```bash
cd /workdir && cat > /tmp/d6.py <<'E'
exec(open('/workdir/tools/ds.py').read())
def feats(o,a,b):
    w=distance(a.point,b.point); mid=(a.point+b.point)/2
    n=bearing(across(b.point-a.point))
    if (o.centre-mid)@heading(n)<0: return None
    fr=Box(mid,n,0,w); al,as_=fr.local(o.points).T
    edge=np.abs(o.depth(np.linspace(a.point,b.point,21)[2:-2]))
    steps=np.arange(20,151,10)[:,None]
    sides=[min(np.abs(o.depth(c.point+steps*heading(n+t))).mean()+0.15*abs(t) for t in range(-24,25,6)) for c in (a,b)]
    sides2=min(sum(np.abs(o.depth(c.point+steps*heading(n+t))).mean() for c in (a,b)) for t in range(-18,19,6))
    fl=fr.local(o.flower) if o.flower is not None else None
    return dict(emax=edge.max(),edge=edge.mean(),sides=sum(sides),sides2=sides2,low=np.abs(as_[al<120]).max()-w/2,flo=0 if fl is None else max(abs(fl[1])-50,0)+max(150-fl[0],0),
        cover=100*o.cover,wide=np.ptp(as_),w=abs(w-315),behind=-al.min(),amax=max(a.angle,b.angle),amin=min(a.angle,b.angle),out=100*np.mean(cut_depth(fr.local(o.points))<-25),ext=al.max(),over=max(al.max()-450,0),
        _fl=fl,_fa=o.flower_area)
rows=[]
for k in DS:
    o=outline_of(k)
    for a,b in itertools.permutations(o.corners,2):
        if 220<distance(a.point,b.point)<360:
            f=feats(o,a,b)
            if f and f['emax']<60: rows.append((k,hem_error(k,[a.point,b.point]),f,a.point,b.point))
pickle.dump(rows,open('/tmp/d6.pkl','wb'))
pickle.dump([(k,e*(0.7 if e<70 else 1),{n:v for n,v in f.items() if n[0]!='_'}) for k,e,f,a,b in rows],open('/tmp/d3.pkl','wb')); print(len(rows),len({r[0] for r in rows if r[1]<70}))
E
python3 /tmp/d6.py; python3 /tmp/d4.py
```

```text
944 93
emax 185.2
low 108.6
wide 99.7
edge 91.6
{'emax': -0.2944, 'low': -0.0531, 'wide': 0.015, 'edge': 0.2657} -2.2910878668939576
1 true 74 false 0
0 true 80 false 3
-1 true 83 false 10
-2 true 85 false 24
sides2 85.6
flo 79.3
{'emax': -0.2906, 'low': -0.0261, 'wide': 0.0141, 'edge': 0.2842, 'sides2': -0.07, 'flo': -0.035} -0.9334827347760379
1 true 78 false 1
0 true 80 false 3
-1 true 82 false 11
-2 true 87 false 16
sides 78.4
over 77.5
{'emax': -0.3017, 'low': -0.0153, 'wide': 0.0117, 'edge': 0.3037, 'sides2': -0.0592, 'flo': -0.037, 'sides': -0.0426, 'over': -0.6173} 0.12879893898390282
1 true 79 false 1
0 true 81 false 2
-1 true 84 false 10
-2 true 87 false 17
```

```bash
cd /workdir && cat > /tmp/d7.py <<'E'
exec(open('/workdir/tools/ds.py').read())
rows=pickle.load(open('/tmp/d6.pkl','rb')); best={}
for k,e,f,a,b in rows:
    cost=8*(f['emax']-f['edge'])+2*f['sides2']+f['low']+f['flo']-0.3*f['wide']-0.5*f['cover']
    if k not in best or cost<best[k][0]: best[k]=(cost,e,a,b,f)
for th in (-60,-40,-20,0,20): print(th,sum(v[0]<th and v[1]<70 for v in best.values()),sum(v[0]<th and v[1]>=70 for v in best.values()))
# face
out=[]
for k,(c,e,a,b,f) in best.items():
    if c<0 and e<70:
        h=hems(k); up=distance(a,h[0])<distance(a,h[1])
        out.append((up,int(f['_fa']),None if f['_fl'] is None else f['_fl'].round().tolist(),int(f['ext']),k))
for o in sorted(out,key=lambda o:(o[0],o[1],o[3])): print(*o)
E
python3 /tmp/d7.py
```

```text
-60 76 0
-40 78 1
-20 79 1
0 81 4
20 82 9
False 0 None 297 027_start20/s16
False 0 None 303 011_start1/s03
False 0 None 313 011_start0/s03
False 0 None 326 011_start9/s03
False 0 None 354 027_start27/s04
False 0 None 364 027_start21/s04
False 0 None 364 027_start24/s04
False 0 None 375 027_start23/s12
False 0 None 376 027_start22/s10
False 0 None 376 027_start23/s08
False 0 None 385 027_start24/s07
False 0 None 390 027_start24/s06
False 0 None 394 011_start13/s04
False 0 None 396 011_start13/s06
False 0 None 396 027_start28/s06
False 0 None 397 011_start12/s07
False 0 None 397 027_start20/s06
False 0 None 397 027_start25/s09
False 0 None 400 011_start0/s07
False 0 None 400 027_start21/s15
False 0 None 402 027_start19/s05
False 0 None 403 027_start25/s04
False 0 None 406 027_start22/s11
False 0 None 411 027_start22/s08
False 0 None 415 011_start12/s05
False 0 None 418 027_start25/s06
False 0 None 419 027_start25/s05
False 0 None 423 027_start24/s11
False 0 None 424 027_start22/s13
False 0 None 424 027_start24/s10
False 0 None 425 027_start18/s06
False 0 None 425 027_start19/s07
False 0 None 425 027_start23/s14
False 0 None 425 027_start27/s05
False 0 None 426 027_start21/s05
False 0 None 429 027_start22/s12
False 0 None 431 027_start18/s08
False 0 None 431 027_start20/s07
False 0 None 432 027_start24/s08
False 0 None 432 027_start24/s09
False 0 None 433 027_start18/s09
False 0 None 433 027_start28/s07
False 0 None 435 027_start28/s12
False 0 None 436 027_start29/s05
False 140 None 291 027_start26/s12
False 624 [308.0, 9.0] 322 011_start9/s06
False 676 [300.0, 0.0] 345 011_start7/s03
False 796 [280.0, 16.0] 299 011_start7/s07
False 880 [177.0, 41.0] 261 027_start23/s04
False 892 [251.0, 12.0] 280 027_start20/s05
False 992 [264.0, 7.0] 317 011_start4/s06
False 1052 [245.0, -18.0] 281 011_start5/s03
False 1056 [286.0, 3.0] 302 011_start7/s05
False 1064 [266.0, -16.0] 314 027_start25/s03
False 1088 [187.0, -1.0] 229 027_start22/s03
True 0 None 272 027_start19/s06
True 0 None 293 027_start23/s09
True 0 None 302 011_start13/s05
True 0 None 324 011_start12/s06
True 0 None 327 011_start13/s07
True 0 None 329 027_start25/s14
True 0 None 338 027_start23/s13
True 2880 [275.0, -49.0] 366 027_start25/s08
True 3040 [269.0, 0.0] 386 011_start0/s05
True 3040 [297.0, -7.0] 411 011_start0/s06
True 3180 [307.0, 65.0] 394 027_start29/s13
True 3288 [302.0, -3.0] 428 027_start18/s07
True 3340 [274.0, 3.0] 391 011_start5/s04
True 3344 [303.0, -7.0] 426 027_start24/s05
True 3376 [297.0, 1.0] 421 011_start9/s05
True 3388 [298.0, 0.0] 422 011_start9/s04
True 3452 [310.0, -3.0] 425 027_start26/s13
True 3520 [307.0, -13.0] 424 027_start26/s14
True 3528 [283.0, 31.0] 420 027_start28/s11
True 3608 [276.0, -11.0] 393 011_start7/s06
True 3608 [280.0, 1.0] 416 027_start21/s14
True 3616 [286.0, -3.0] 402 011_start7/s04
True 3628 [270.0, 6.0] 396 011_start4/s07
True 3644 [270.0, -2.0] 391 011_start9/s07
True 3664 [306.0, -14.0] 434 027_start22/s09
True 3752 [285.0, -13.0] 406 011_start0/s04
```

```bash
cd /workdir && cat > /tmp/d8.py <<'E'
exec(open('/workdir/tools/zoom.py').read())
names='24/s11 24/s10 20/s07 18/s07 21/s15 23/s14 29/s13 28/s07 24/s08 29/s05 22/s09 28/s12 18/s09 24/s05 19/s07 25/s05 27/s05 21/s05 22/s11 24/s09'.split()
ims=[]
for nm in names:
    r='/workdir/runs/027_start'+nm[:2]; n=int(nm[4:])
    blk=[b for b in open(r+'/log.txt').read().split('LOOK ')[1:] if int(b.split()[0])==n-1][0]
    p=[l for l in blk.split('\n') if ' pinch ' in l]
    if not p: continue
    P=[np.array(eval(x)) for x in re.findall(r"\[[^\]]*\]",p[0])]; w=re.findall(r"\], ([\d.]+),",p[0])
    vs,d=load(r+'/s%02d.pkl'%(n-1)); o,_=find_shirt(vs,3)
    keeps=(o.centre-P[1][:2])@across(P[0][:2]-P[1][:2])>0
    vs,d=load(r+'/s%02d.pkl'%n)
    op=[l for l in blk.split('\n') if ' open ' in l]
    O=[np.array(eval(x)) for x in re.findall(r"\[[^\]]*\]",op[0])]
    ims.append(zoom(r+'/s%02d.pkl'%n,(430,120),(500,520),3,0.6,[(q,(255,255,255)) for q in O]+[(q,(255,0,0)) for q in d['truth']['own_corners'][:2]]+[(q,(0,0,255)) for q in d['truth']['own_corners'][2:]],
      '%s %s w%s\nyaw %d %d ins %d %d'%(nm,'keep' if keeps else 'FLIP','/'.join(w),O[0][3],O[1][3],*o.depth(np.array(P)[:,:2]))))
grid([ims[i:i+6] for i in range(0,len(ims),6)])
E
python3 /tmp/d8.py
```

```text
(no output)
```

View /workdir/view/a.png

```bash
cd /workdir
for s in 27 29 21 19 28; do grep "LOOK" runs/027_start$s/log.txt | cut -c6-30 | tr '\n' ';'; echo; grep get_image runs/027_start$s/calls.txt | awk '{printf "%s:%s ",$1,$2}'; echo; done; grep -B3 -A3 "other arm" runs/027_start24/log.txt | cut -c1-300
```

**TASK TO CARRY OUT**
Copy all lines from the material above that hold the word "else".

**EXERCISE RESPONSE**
    fl=fr.local(o.flower) if o.flower is not None else None
    return dict(emax=edge.max(),edge=edge.mean(),sides=sum(sides),sides2=sides2,low=np.abs(as_[al<120]).max()-w/2,flo=0 if fl is None else max(abs(fl[1])-50,0)+max(150-fl[0],0),
pickle.dump([(k,e*(0.7 if e<70 else 1),{n:v for n,v in f.items() if n[0]!='_'}) for k,e,f,a,b in rows],open('/tmp/d3.pkl','wb')); print(len(rows),len({r[0] for r in rows if r[1]<70}))
        out.append((up,int(f['_fa']),None if f['_fl'] is None else f['_fl'].round().tolist(),int(f['ext']),k))
      '%s %s w%s\nyaw %d %d ins %d %d'%(nm,'keep' if keeps else 'FLIP','/'.join(w),O[0][3],O[1][3],*o.depth(np.array(P)[:,:2]))))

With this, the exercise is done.